Dir-se-á: mas isso é lá para 2051, muita água passará debaixo das pontes. É verdade, mas também é verdade que muita água já passou debaixo das pontes e não a recuperaremos. Esta semana, por exemplo, o primeiro-ministro festejou mais uma descida na taxa de desemprego. Óptimo. Mas se olharmos para os detalhes – o diabo dos detalhes – notaremos que, de acordo com o INE, em Novembro de 2017 havia 4,75 milhões de portugueses empregados. Recuando a Novembro de 2007, antes de o emprego começar a diminuir em 2008, verificamos que isso significa existem hoje em Portugal menos 200 mil empregos. Claro que estamos muito melhor do que no auge da crise, quando se tinham perdido 650 mil empregos, mas a verdade é que mesmo estando com uma taxa de desemprego mais baixa do que há dez anos, só recuperámos 450 mil desses postos de trabalho (curiosidade significativa mas esquecida: cerca de 200 mil foram recuperados ainda com o anterior governo). Se pensarmos que algumas das indústrias mais dinâmicas já estão com dificuldade em encontrar os trabalhadores de que necessitam é fácil deduzir que o potencial de crescimento da economia vai estagnar ou voltar a diminuir.

Dei estes exemplos concretos para fugir à maior aridez dos diagnósticos dos economistas, mas é curioso como, à esquerda e à direita, estes convergem em muitos alertas. De uma forma muito sintética, debaixo do tapete do “milagre orçamental” e do “milagre económico”, subsistem muitos dos problemas que, em momentos anteriores, nos levaram à crise – momentos em que também se vivia numa quase euforia, como no guterrismo dos tempos da Expo 98 (depois viria o “pântano”) e no socratismo anterior à crise internacional de 2008 (depois viria o discurso da “excepção portuguesa” antes do mergulho nos braços da troika). Eis alguns desses problemas:

  • As finanças públicas apresentam bons números mas totalmente dependentes de uma maior receita fiscal impulsionada pelo crescimento, de cortes irracionais nos investimentos e das cativações com reflexo na degradação dos serviços públicos correntes.

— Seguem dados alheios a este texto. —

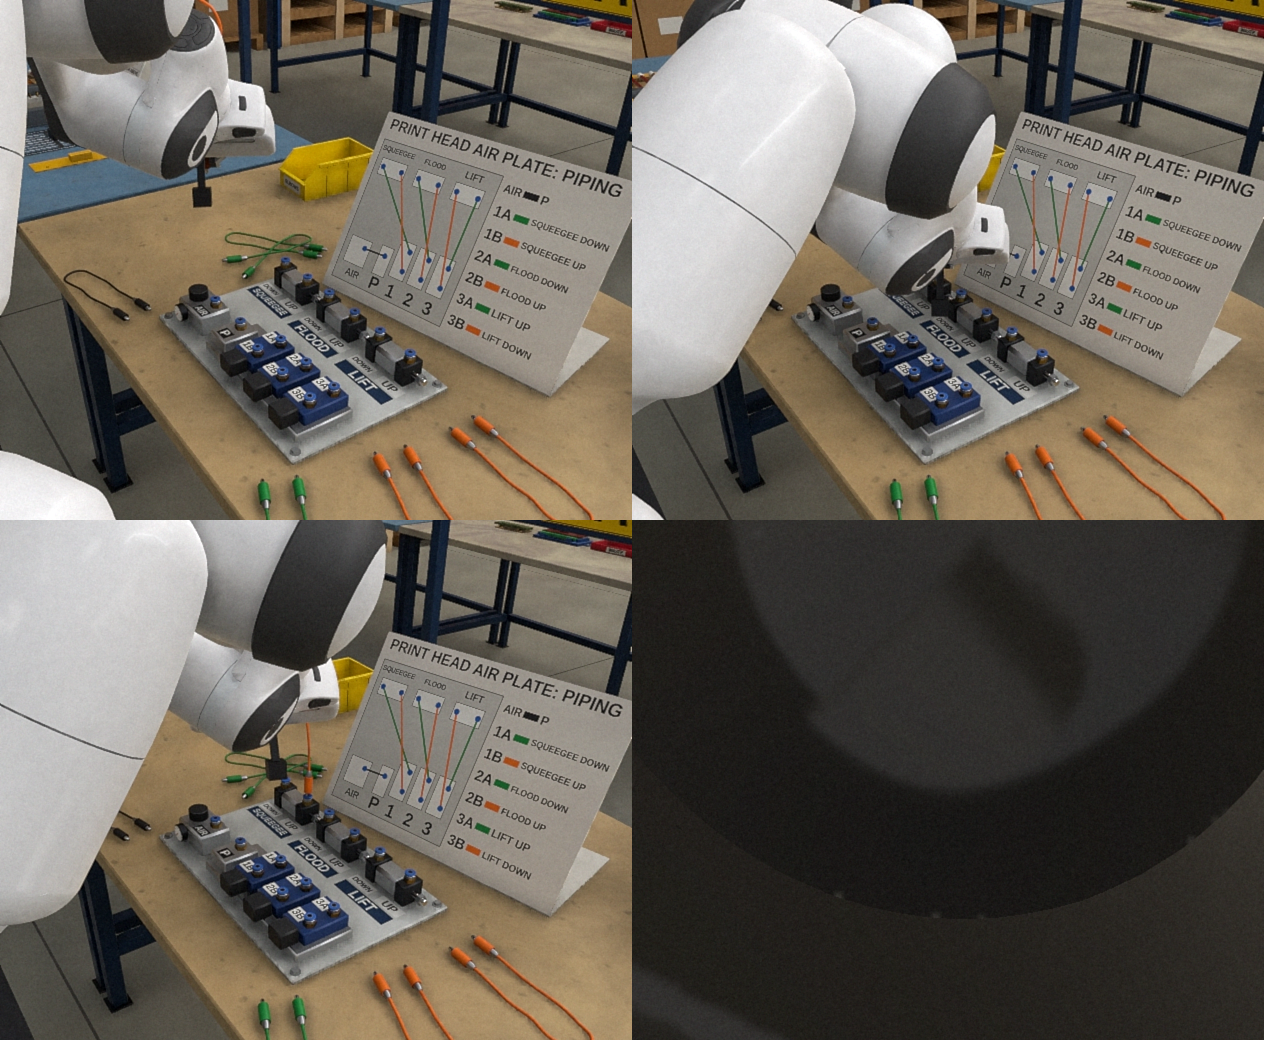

Em contrapartida, as “reversões” e os novos direitos estão a criar obrigações futuras incomportáveis face a qualquer solavanco no crescimento das receitas fiscais e contributivas. Isto para não falar de uma dívida pública altíssima que pode ser uma bomba-relógio mal oscilem as taxas de juro, hoje a níveis historicamente baixos.
  • A recuperação económica existe mas tem pés de barro, pois o investimento nem sequer consegue repor o capital e as taxas de poupança nunca foram tão baixas. A produtividade tem vindo a baixar uma vez que muitos dos empregos são criados em áreas de salários baixos e pouco valor acrescentado. O regresso de algum consumo voltou a colocar pressão sobre a balança de pagamentos, sendo que o país tem uma dívida externa elevadíssima. A dívida privada também é muito elevada, limita a capacidade das empresas investirem e não ajuda o balanço dos bancos, onde não estão ainda resolvidos todos os problemas.
  • Boa parte do dinheiro que tem ajudado a economia a renascer tem vindo do exterior, mas isso tem-se feito à conta de alienação de património, o que pode ter começado nas privatizações mas continua hoje noutros sectores e no imobiliário, onde um quarto das vendas têm sido a estrangeiros. Pior: o mais recente relatório sobre a presença de capital estrangeiro no nosso país indica que em 2014 (e a situação só pode ter piorado desde então) este já representava 45% do volume de negócios das empresas sem contar com a banca e os seguros, assegurando 21% do emprego. Ou seja, estamos perante o quadro de uma economia dependente.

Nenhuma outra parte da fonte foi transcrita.